25 March 2009

Dating Red Flags - recycled

I have done some posts on dating red flags, and because clicking through is cool only when you're trying to make some money, here's the full compiled list. I list it here not necessarily because I have any new ones (I don't), but because I wanted to share some stories about online dating, which I decided to try because I was bored. On reflection, if I had consulted my own blog for dating tips I might have done a bit better. But what fun would that be?

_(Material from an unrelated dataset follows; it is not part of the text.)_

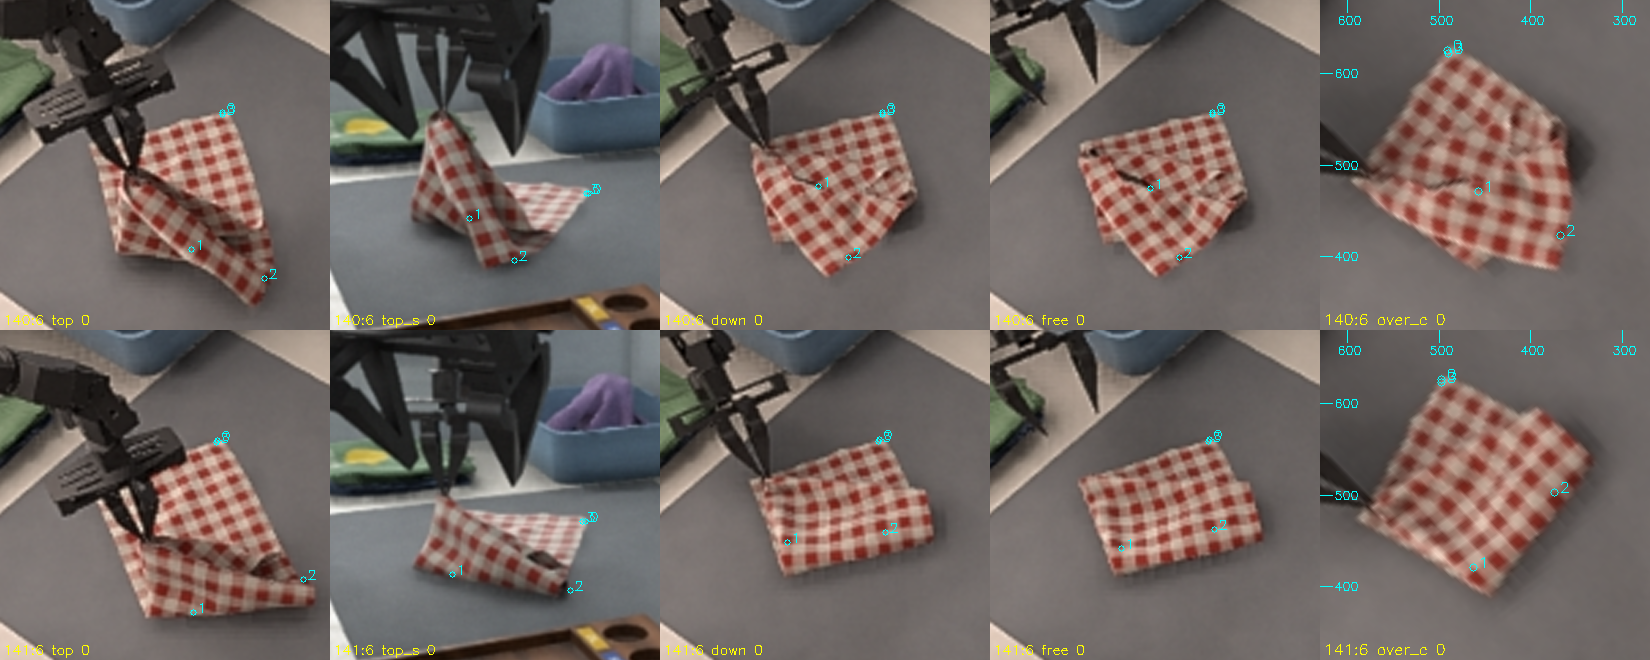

Dating Red Flags( i.e. avoid the following):
  • Girl is on more than one type of medication - that includes self-medication, like booze, caffeine, and nicotine. For example, if a girl takes paxil, that's okay. If a girl drinks, takes paxil, and also smokes, that's a red flag.
  • an inability to compromise - there's a joke here about dating miss right vs. dating miss always right, but its been done.
  • spending too much time on your myspace/facebook page - this might be very similar to "spending too much time on a blog", but I don't think so. if your myspace page has a sweet custom layout and lots of scrolling pictures and you update it every day and post bulletins for all your friends to read then you should get out more. You're probably a really cool person (look how cool your myspace page is!).
  • an open sore on her face - I went on a first date with a girl and she had a "cold sore". she should have had the good sense to reschedule, put her best foot forward, etc. she had some issues she was working through, no doubt about that. I found out later that she was a lesbian. (really)
  • a girl that takes more than an hour to get ready - if you can't take a shower, get your hair sorted, get dressed, and get your makeup on in sixty minutes or less then we can't hang out. The problem with a girl that takes a really long time to get ready is that she probably...
  • looks super weathered in the AM - if you look really rugged first thing in the morning then that's a Red Flag for sure. if a girl looks cute w/ her makeup all smeared and her hair all over the place, then she's a keeper. side note: close friend was telling me about his crazy roommate, and saying she meets guys on myspace and she's constantly meeting new guys and they only last for 2 weeks, and then they bounce. I said yeah for sure, she's cuter in pictures than in person. He says, no, it's not that; they bounce after they stay the night and see her the morning after. ohhh, snap!
  • girl that doesn't work out - trust me honey, it'll catch up with you someday. and by then it'll be too late, b/c it's much, much harder to lose weight than it is to stay in shape.
  • girl that doesn't eat - please, eat something.
  • girl that has a miniature dog she treats like a child - you, as the new guy, will be competing for the dog's attention. forever. you're better off dating a girl that has a kid. note: if the girl has a full-sized dog then it's okay. you can take the dog for walks, hang out, etc. it's the toy dogs, and their owners, you need to avoid.
  • girl that thinks cosmo is gospel, and/or that thinks she is "just like" a character on Sex and the City - Cosmo is full of lies from the pit of hell, and it's just crazy to think that you are someone on TV. I think I stopped dreaming about being someone on TV when Knight Rider went off the air in 1986. I was 12.